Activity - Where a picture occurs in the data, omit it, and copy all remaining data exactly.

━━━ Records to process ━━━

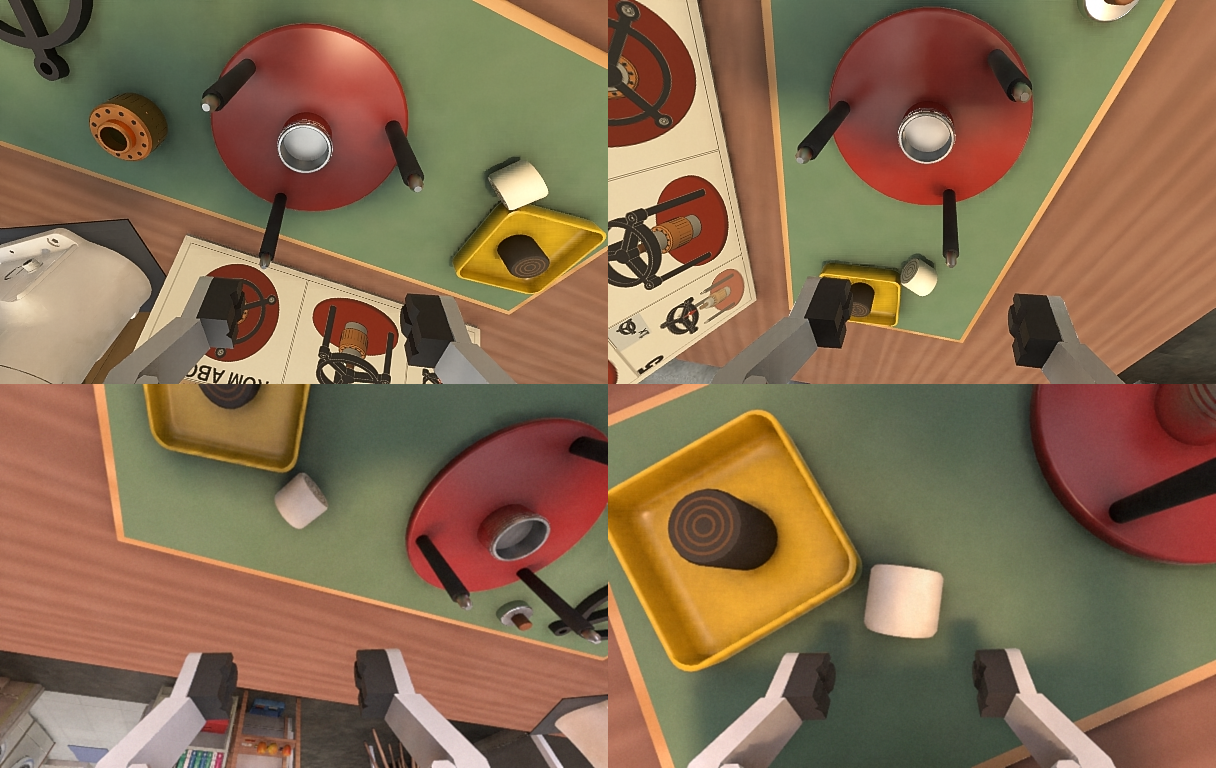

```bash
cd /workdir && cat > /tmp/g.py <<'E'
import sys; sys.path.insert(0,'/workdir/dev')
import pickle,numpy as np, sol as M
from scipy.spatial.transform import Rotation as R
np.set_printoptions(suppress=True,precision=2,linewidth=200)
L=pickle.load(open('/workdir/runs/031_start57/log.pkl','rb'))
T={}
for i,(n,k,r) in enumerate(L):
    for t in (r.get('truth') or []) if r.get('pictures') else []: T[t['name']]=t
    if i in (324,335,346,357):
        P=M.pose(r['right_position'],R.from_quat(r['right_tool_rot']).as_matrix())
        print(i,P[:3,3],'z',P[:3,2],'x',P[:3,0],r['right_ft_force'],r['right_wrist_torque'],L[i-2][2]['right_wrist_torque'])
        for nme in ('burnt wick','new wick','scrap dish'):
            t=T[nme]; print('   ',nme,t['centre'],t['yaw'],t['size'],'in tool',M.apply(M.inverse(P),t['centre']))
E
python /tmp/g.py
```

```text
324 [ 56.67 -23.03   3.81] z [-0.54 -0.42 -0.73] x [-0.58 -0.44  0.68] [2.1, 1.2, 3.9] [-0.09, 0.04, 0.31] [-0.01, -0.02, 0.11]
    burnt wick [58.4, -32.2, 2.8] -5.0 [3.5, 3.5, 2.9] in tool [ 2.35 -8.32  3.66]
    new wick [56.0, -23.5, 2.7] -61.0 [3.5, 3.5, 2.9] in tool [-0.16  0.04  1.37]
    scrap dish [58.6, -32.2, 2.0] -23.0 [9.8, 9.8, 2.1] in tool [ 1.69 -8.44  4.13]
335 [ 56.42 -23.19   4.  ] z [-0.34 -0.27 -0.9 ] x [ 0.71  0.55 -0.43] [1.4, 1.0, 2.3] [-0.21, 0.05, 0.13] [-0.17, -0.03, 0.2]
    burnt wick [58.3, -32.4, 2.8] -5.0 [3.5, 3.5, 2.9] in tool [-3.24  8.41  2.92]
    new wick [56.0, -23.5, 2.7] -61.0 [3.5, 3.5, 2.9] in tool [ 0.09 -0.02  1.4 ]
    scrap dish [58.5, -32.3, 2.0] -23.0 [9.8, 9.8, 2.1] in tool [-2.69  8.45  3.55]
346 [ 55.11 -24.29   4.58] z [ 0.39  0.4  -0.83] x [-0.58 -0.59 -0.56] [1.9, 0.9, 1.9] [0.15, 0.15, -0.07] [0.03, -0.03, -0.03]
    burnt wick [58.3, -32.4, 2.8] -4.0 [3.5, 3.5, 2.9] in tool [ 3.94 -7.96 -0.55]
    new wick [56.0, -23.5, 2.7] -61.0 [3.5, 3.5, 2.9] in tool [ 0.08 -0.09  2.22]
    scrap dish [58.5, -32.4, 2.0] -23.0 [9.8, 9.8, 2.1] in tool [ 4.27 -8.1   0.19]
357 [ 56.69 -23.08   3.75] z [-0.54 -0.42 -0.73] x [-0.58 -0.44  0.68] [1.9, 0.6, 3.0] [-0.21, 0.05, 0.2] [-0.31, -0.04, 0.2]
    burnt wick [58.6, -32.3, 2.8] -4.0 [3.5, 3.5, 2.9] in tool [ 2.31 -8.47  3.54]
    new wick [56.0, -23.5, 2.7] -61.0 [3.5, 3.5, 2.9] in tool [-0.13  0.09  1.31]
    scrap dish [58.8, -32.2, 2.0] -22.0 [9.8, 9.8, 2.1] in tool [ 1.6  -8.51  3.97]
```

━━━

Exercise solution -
```bash
cd /workdir && cat > /tmp/g.py <<'E'
import sys; sys.path.insert(0,'/workdir/dev')
import pickle,numpy as np, sol as M
from scipy.spatial.transform import Rotation as R
np.set_printoptions(suppress=True,precision=2,linewidth=200)
L=pickle.load(open('/workdir/runs/031_start57/log.pkl','rb'))
T={}
for i,(n,k,r) in enumerate(L):
    for t in (r.get('truth') or []) if r.get('pictures') else []: T[t['name']]=t
    if i in (324,335,346,357):
        P=M.pose(r['right_position'],R.from_quat(r['right_tool_rot']).as_matrix())
        print(i,P[:3,3],'z',P[:3,2],'x',P[:3,0],r['right_ft_force'],r['right_wrist_torque'],L[i-2][2]['right_wrist_torque'])
        for nme in ('burnt wick','new wick','scrap dish'):
            t=T[nme]; print('   ',nme,t['centre'],t['yaw'],t['size'],'in tool',M.apply(M.inverse(P),t['centre']))
E
python /tmp/g.py
```

```text
324 [ 56.67 -23.03   3.81] z [-0.54 -0.42 -0.73] x [-0.58 -0.44  0.68] [2.1, 1.2, 3.9] [-0.09, 0.04, 0.31] [-0.01, -0.02, 0.11]
    burnt wick [58.4, -32.2, 2.8] -5.0 [3.5, 3.5, 2.9] in tool [ 2.35 -8.32  3.66]
    new wick [56.0, -23.5, 2.7] -61.0 [3.5, 3.5, 2.9] in tool [-0.16  0.04  1.37]
    scrap dish [58.6, -32.2, 2.0] -23.0 [9.8, 9.8, 2.1] in tool [ 1.69 -8.44  4.13]
335 [ 56.42 -23.19   4.  ] z [-0.34 -0.27 -0.9 ] x [ 0.71  0.55 -0.43] [1.4, 1.0, 2.3] [-0.21, 0.05, 0.13] [-0.17, -0.03, 0.2]
    burnt wick [58.3, -32.4, 2.8] -5.0 [3.5, 3.5, 2.9] in tool [-3.24  8.41  2.92]
    new wick [56.0, -23.5, 2.7] -61.0 [3.5, 3.5, 2.9] in tool [ 0.09 -0.02  1.4 ]
    scrap dish [58.5, -32.3, 2.0] -23.0 [9.8, 9.8, 2.1] in tool [-2.69  8.45  3.55]
346 [ 55.11 -24.29   4.58] z [ 0.39  0.4  -0.83] x [-0.58 -0.59 -0.56] [1.9, 0.9, 1.9] [0.15, 0.15, -0.07] [0.03, -0.03, -0.03]
    burnt wick [58.3, -32.4, 2.8] -4.0 [3.5, 3.5, 2.9] in tool [ 3.94 -7.96 -0.55]
    new wick [56.0, -23.5, 2.7] -61.0 [3.5, 3.5, 2.9] in tool [ 0.08 -0.09  2.22]
    scrap dish [58.5, -32.4, 2.0] -23.0 [9.8, 9.8, 2.1] in tool [ 4.27 -8.1   0.19]
357 [ 56.69 -23.08   3.75] z [-0.54 -0.42 -0.73] x [-0.58 -0.44  0.68] [1.9, 0.6, 3.0] [-0.21, 0.05, 0.2] [-0.31, -0.04, 0.2]
    burnt wick [58.6, -32.3, 2.8] -4.0 [3.5, 3.5, 2.9] in tool [ 2.31 -8.47  3.54]
    new wick [56.0, -23.5, 2.7] -61.0 [3.5, 3.5, 2.9] in tool [-0.13  0.09  1.31]
    scrap dish [58.8, -32.2, 2.0] -22.0 [9.8, 9.8, 2.1] in tool [ 1.6  -8.51  3.97]
```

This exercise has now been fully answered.